Creating a Multilingual WordPress Site Manually
Let’s talk about the various tools and methods you can use to create a multilingual site in WordPress.
WPML, or WordPress Multilanguage, is a premium multilanguage management plugin for WordPress. It comes with over 40 languages pre-installed, but you can add your own variations if you need to.
You can see how the screenshot above allows you to manage the translations your site needs. When you open a post or page, you’ll be able to translate each individual part and mark each piece as “completed” so you can see what percentage of the page is done. It’s compatible with WooCommerce, and you can even translate theme and plugin text.
You can even control how the plugin handles translated pages. This means you can add language switchers to your menu or sidebar and control the way a translated page redirects.
WPML costs $29 for the first year and $15/year after that at minimum, and you can even purchase a lifetime license.
Polylang is a free WordPress plugin similar to WPML. It allows you to translate posts, pages, custom post types, taxonomies and product pages into as many languages as you want as the plugin uses WordPress’ own language packs. It even has another plugin you can install temporarily to migrate your translated content from WPML to Polylang.
There’s also a premium version that allows you to have translated pages share the same URLs with original pages, duplicate posts across languages and more. This version costs €99/year at minimum.

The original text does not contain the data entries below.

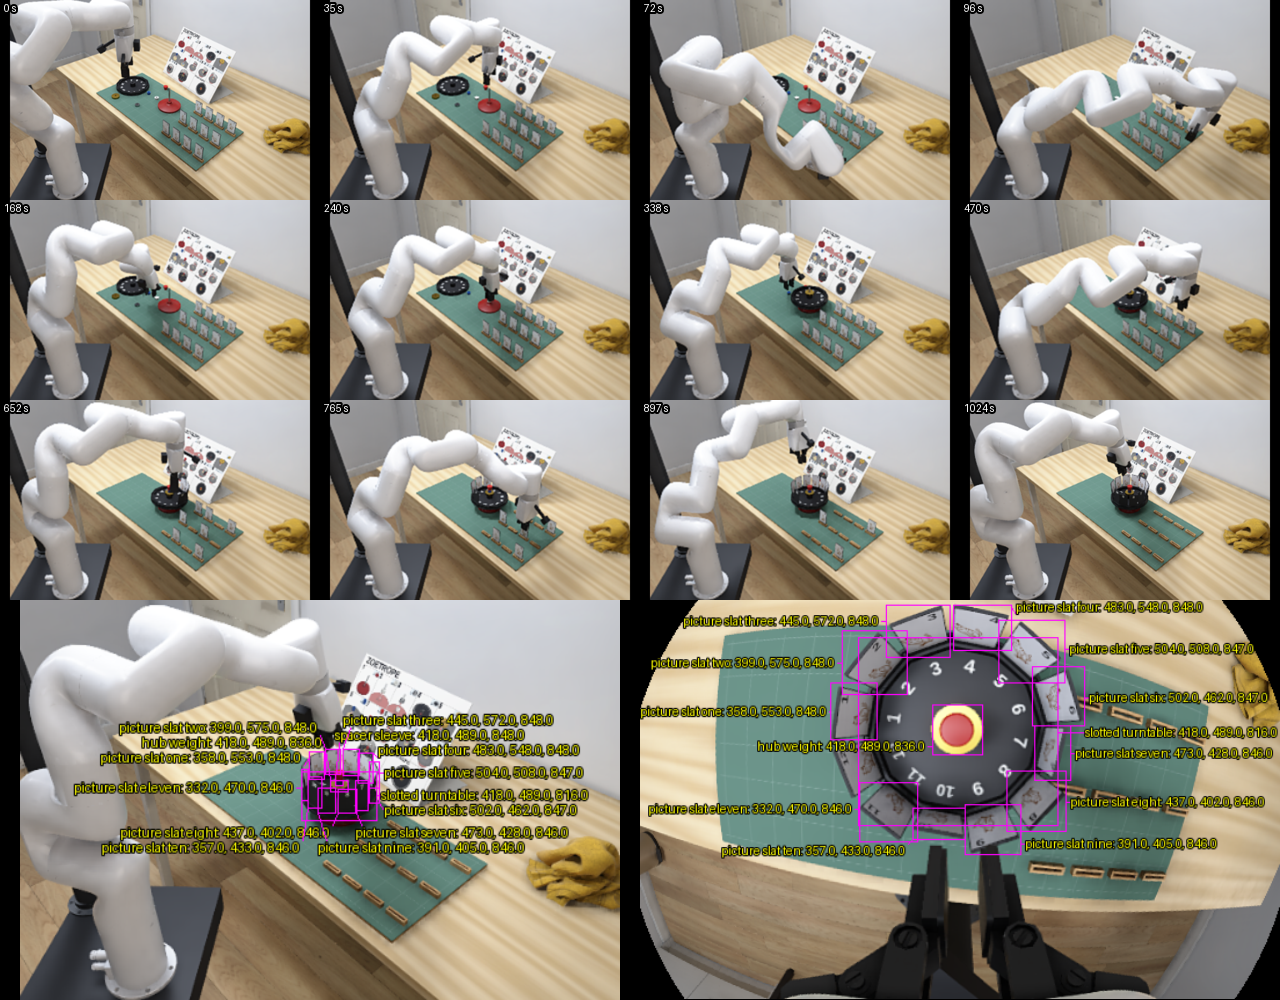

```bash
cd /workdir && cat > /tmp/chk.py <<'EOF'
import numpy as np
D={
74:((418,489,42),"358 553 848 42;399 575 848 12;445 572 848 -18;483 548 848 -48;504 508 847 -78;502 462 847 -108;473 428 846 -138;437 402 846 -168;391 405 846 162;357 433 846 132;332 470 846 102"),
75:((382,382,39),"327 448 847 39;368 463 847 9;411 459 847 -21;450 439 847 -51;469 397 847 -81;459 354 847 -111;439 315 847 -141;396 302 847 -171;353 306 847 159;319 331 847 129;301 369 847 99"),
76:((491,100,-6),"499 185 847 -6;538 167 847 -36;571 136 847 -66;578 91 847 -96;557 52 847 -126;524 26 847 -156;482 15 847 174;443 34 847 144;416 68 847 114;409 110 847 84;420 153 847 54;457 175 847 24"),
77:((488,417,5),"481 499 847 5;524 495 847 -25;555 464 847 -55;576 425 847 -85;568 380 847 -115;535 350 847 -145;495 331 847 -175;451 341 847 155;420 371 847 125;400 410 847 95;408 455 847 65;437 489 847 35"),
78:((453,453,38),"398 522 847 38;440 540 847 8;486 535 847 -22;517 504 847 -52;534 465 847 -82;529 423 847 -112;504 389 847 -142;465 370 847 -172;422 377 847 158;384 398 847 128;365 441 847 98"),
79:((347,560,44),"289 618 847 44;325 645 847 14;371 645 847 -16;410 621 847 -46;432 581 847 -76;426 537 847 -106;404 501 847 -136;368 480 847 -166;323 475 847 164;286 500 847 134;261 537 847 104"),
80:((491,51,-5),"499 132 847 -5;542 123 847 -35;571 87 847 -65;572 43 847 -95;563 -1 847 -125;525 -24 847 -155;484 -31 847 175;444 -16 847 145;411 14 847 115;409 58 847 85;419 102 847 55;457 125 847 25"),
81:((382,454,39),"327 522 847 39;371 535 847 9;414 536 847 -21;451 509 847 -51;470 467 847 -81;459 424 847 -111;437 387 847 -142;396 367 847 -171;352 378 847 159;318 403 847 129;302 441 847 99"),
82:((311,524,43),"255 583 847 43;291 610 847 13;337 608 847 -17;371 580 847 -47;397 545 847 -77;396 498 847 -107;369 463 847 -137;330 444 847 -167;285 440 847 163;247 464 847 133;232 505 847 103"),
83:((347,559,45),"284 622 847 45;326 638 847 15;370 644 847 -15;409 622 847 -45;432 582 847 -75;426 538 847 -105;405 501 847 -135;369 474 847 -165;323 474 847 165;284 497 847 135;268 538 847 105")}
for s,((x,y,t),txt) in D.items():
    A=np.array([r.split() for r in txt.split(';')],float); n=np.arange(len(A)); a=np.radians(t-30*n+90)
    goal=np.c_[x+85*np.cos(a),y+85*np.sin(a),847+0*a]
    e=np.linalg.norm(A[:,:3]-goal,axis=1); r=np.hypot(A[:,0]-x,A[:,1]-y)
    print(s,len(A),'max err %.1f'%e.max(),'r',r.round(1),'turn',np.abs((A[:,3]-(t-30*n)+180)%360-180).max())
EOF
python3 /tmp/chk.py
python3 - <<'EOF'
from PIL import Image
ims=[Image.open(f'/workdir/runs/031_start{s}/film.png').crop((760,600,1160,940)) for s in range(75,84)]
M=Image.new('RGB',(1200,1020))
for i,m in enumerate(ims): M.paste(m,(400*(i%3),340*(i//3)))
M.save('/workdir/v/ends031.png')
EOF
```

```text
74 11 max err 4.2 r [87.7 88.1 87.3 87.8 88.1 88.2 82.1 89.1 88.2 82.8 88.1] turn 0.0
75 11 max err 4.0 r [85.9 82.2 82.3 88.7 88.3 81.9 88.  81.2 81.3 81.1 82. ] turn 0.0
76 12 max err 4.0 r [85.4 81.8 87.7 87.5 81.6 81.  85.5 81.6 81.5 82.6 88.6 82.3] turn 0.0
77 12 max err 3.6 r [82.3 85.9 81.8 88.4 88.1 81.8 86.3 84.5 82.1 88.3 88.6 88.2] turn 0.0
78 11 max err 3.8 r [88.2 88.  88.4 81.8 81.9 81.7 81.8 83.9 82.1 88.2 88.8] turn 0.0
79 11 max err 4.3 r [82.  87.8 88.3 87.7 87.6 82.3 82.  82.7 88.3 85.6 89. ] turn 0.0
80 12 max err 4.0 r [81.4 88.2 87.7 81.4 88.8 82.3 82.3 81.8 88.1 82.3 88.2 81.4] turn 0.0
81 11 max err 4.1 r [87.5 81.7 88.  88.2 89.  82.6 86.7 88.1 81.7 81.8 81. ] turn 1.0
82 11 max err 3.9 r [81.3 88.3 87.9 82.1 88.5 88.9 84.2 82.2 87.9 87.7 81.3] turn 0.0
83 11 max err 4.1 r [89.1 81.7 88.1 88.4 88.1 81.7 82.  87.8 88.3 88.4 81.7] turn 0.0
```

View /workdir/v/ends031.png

Multilingual sites are a great way to use a WordPress multisite installation. You can technically create each secondary site and translate everything without plugins. However, Multilingual Press is a popular solution used by many for multilingual WordPress multisite networks.
It allows you to do all of the things the other multilingual plugins allow you to do, only this particular plugin allows you to select main languages for each site and connect them to one another (or create relationships). Similar to Polylang, it also has a plugin you can use to migrate from WPML.
Creating a Multilingual WordPress Site Automatically
So, you now know how to create a multilingual WordPress site manually, but how do you use automatic translations on your site? You can use the plugins and methods mentioned above to add content you’ve translated from external tools, such as Google Translate or Bing Translator, but why do this when developers have made using these tools so simple?
Google Language Translator
This is the best tool to use if you want to translate your entire site or parts of your site automatically using the Google Translate tool. It allows you to translate your entire site into multiple languages, and it even comes with a translate widget.
Creating a multilingual site is a long and arduous task, but WordPress makes the entire process a heck of a lot simpler. Plus, you’ll see benefits in your profits and your reputation among your customers if a decent portion of your audience uses a particular foreign language.
Your first order of business should be to determine which language(s) you should target first. Remember, don’t be afraid to consult your audience to see if it’s something they would be interested in.
After that, it’s merely a matter of tallying up the amount of content (words, to be more specific) you need to translate and taking your budget into account. Once you do that, you can decide between manual or automatic translations and settle on a method/tool.